A detailed description of each of these three units follows.

Qpid Message Publisher:

Event logs for jobs submitted with HTCondor are written by the Schedd and the Shadow. These log files are rotated over to maintain the latest 'X' event log entries. One of the ideas of the message publisher is to read and persistently forward Event log entries into the AMQP queue.

The message publisher uses HTCondor's log reader api.The publisher works as a wrapper on top of the log reader api, providing control to selectively include or exclude event types of the job whose logs are to be read and forwarded.

The challenges faced by this system are

  1. avoid loss of log entries.
  2. avoid duplicate log messages
  3. message transformation into AMQP queue format

The message publisher solves these issues by

  • assigning each read entry a unique ID
  • maintaining a second message queue which is consumed by the publisher whenever the client queue is accessed. After each message consumption, the publisher makes sure that the consumed entry left the queue.
  • asserting that messages are read in order according to their unique ID (thus noticing missing messages)
  • persistently storing state, such that in case of a system crash the previous queue state can be restored
  • Reformatting log events: Currently the log message can be modified to the syslogng format or the classAd format or simply made as a sequence of characters (with or without separators). The abstraction on the formatting api provides easy scope to plugin other formats. Thus the log events can be converted to messages of required format and then forwarded.
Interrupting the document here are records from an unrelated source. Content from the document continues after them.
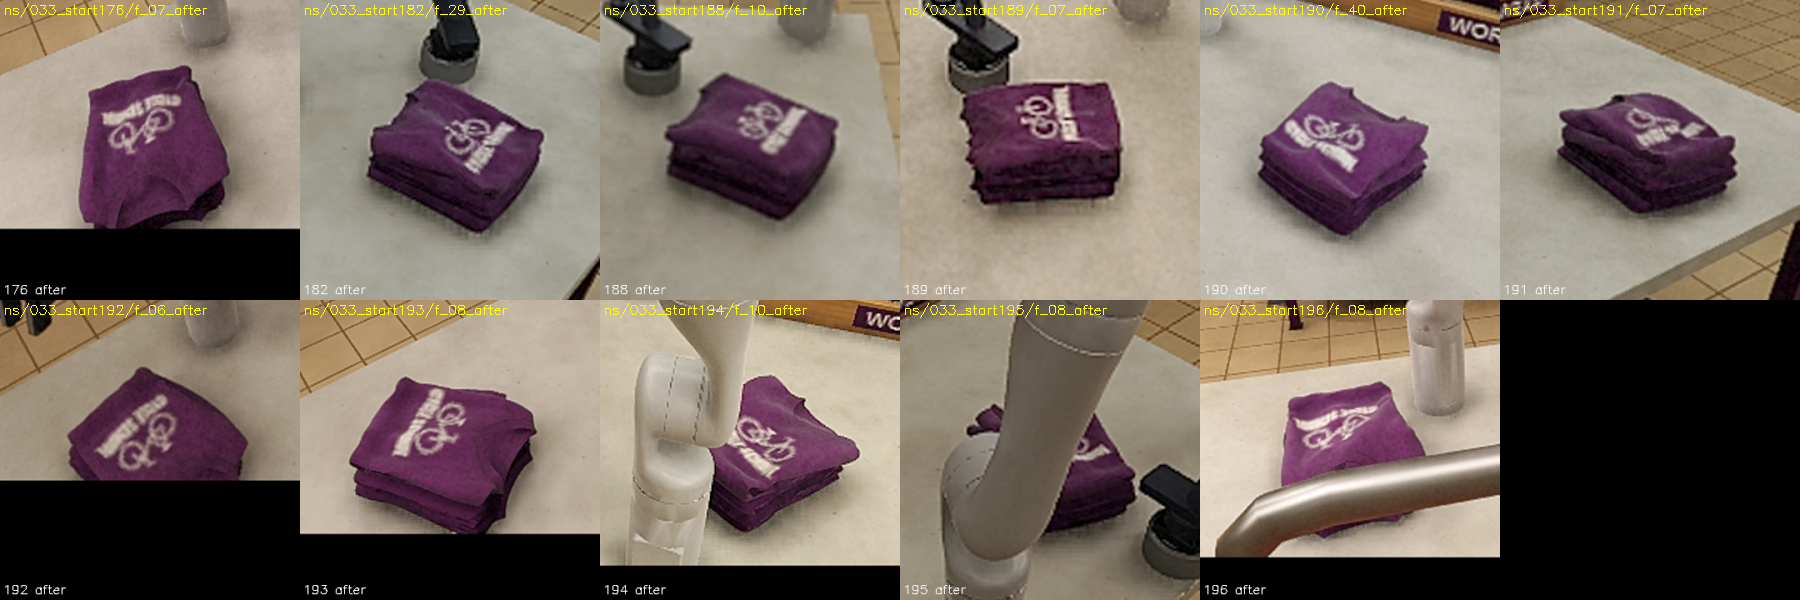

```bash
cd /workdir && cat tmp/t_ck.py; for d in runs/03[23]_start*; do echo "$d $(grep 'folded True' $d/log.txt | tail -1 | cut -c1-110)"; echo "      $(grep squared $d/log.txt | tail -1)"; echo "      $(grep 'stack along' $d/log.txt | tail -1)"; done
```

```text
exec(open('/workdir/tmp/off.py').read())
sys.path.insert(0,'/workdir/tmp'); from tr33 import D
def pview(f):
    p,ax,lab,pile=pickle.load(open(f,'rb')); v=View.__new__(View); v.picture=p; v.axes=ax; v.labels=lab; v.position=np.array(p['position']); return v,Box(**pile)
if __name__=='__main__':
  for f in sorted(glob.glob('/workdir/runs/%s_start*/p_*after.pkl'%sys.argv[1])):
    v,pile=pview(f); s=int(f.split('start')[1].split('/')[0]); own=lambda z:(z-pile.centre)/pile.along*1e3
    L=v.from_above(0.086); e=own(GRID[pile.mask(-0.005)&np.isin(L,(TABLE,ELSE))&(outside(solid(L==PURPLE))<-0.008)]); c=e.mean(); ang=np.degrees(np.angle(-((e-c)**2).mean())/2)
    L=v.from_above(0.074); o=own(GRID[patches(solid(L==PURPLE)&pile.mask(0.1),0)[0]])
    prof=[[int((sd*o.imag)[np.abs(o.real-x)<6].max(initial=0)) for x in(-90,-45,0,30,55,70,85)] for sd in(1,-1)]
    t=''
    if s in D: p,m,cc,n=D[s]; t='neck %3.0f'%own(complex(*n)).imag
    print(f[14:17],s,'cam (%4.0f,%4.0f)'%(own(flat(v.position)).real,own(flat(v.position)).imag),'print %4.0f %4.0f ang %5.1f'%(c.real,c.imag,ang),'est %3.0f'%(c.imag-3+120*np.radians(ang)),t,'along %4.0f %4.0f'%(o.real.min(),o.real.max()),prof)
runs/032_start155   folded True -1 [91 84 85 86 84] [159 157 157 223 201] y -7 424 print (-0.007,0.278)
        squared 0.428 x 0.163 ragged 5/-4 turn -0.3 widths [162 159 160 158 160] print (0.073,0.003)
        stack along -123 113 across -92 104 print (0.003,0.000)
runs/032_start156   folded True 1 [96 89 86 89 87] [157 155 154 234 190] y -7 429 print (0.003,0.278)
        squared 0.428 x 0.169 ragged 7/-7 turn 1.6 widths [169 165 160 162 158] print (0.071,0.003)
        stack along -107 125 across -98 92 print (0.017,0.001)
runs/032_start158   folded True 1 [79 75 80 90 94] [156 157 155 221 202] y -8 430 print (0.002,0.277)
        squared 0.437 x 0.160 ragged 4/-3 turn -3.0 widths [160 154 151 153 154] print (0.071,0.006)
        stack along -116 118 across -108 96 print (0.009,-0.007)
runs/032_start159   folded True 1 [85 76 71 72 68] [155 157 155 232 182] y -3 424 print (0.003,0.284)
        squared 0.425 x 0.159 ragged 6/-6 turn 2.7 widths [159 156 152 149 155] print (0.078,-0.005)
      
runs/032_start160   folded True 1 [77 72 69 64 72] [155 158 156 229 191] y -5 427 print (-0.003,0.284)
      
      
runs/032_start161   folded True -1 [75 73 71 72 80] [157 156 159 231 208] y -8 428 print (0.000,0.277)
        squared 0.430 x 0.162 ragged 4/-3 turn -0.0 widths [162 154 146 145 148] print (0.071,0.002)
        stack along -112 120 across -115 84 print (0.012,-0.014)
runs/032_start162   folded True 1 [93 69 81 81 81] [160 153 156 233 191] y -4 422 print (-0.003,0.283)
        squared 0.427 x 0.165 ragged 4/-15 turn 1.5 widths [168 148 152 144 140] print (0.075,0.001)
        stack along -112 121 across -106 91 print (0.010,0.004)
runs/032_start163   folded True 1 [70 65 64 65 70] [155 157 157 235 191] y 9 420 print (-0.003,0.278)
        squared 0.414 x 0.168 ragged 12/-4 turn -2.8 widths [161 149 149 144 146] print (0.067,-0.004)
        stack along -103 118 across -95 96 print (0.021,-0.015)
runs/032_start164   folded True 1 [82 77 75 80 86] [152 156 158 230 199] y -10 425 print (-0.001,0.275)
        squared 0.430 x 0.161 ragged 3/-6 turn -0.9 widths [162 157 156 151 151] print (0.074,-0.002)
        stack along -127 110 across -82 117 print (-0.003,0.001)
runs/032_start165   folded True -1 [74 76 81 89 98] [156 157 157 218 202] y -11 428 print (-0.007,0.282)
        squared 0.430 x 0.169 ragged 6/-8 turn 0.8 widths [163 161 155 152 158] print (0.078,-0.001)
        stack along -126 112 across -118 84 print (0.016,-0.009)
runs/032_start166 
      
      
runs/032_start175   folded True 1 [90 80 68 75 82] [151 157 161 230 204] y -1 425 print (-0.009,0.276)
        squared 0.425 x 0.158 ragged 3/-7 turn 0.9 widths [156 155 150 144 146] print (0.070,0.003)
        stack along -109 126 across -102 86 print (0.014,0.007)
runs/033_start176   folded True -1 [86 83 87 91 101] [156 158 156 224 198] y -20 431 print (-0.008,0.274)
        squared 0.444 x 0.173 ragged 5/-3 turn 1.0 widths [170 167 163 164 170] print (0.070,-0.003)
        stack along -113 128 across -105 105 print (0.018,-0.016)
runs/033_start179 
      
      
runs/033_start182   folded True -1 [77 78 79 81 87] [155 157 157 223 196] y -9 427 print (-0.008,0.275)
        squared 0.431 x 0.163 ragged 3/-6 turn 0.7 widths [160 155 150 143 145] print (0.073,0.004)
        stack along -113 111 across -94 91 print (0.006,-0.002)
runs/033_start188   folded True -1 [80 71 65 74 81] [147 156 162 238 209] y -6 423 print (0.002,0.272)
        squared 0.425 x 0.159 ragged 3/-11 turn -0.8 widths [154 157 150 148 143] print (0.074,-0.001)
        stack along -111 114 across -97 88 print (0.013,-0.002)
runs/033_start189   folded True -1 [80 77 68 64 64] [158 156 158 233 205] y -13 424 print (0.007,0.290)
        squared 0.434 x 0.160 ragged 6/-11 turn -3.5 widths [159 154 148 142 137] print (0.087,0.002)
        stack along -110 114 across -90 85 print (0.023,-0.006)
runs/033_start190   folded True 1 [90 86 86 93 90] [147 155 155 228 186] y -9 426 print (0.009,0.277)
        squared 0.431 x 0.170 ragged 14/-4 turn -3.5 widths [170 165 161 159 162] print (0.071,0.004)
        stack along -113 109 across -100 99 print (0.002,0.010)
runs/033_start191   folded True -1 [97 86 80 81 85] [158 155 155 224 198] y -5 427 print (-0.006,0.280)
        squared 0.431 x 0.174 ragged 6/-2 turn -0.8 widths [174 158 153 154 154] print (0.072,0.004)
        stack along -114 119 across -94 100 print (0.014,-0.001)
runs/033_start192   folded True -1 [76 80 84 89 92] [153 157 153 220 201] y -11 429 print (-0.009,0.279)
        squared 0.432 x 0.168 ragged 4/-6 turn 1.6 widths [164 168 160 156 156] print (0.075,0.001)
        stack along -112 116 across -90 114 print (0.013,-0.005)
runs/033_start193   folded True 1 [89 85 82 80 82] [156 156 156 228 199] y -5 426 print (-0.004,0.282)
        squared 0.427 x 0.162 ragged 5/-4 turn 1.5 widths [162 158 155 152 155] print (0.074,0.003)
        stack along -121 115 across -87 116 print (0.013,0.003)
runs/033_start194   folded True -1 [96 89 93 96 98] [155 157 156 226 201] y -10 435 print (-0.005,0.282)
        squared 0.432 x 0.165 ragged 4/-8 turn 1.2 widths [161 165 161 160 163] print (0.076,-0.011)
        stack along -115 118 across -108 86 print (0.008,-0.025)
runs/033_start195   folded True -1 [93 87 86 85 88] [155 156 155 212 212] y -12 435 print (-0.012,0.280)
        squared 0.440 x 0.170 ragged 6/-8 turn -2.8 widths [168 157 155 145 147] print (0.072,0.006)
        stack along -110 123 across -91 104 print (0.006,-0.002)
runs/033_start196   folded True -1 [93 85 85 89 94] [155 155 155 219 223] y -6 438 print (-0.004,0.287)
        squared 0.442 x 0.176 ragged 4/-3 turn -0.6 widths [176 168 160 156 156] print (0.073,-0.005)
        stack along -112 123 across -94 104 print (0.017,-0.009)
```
Forwarding could mean simply to write into another text file(locally/remotely) or send messages via a syslogng or to a messaging queue system. In this documentation we are to discuss about the interactions with a messaging system.

In figure 2 the various components of the Event Log Publisher and integration with Qpid as a client publisher is given.

condorQpidInt.jpg Figure 2

Figure 3 provides the flow chart explanation of the operational logic.

condorQpidFlow.jpg Figure 3

Figure 3 in words:

  1. Init the user/event log file
  2. Read event
  3. Format event data and create unique ID
  4. If message queue is empty, try to restore from persistent state, otherwise consume an entry from backup queue (the queue which is read by publisher itself to assure consistency)
  5. compare message ID against previous message to assert order
  6. update persistence file with new ID and send message to both queues
  7. Continue with reading the next event from the user/event log file
  8. ...

SOURCE CODE:

  • Qpid Client Publisher: topic_publisher.cpp

Qpid Messaging System:

Apache's Qpid Messaging System plays the middle man role. Given below is some notes about Qpid.

Enterprise Messaging systems let programs communicate by exchanging messages, much as people communicate by exchanging email. Unlike email, enterprise messaging systems provide guaranteed delivery, speed, security, and freedom from spam. Until recently, there was no open standard for Enterprise Messaging systems, so programmers either wrote their own, or used expensive proprietary systems.

AMQP Advanced Message Queuing Protocol is the first open standard for Enterprise Messaging. It is designed to support messaging for just about any distributed or business application. Routing can be configured flexibly, easily supporting common messaging paradigms like point-to-point, fanout, publish-subscribe, and request-response.

Apache Qpid implements the latest AMQP specification, providing transaction management, queuing, distribution, security, management, clustering, federation and heterogeneous multi-platform support and a lot more. And Apache Qpid is extremely fast.

More information about Qpid and its implentation,configuration, and setup details can be found at [http://qpid.apache.org/]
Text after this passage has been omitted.